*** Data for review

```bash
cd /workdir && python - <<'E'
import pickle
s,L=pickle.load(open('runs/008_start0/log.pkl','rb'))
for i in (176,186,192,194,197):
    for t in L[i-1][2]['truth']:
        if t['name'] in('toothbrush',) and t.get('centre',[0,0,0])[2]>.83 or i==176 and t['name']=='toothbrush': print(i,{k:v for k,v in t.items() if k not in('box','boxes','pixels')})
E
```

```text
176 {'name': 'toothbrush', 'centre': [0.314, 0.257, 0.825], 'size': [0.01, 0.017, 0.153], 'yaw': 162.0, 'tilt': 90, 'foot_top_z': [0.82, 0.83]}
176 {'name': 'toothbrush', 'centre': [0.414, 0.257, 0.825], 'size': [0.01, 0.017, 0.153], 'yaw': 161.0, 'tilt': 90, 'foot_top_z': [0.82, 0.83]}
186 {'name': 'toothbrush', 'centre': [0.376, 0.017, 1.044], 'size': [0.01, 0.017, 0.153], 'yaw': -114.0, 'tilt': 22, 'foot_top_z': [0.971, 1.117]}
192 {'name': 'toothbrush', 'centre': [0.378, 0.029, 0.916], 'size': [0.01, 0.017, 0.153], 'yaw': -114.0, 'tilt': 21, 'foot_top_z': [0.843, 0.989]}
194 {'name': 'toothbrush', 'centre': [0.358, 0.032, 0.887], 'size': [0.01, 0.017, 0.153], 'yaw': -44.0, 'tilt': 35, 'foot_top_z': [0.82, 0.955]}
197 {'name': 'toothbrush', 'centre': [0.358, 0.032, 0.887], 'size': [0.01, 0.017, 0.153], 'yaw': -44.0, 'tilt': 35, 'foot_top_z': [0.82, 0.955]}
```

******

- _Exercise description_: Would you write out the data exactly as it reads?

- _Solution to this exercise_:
```bash
cd /workdir && python - <<'E'
import pickle
s,L=pickle.load(open('runs/008_start0/log.pkl','rb'))
for i in (176,186,192,194,197):
    for t in L[i-1][2]['truth']:
        if t['name'] in('toothbrush',) and t.get('centre',[0,0,0])[2]>.83 or i==176 and t['name']=='toothbrush': print(i,{k:v for k,v in t.items() if k not in('box','boxes','pixels')})
E
```

```text
176 {'name': 'toothbrush', 'centre': [0.314, 0.257, 0.825], 'size': [0.01, 0.017, 0.153], 'yaw': 162.0, 'tilt': 90, 'foot_top_z': [0.82, 0.83]}
176 {'name': 'toothbrush', 'centre': [0.414, 0.257, 0.825], 'size': [0.01, 0.017, 0.153], 'yaw': 161.0, 'tilt': 90, 'foot_top_z': [0.82, 0.83]}
186 {'name': 'toothbrush', 'centre': [0.376, 0.017, 1.044], 'size': [0.01, 0.017, 0.153], 'yaw': -114.0, 'tilt': 22, 'foot_top_z': [0.971, 1.117]}
192 {'name': 'toothbrush', 'centre': [0.378, 0.029, 0.916], 'size': [0.01, 0.017, 0.153], 'yaw': -114.0, 'tilt': 21, 'foot_top_z': [0.843, 0.989]}
194 {'name': 'toothbrush', 'centre': [0.358, 0.032, 0.887], 'size': [0.01, 0.017, 0.153], 'yaw': -44.0, 'tilt': 35, 'foot_top_z': [0.82, 0.955]}
197 {'name': 'toothbrush', 'centre': [0.358, 0.032, 0.887], 'size': [0.01, 0.017, 0.153], 'yaw': -44.0, 'tilt': 35, 'foot_top_z': [0.82, 0.955]}
```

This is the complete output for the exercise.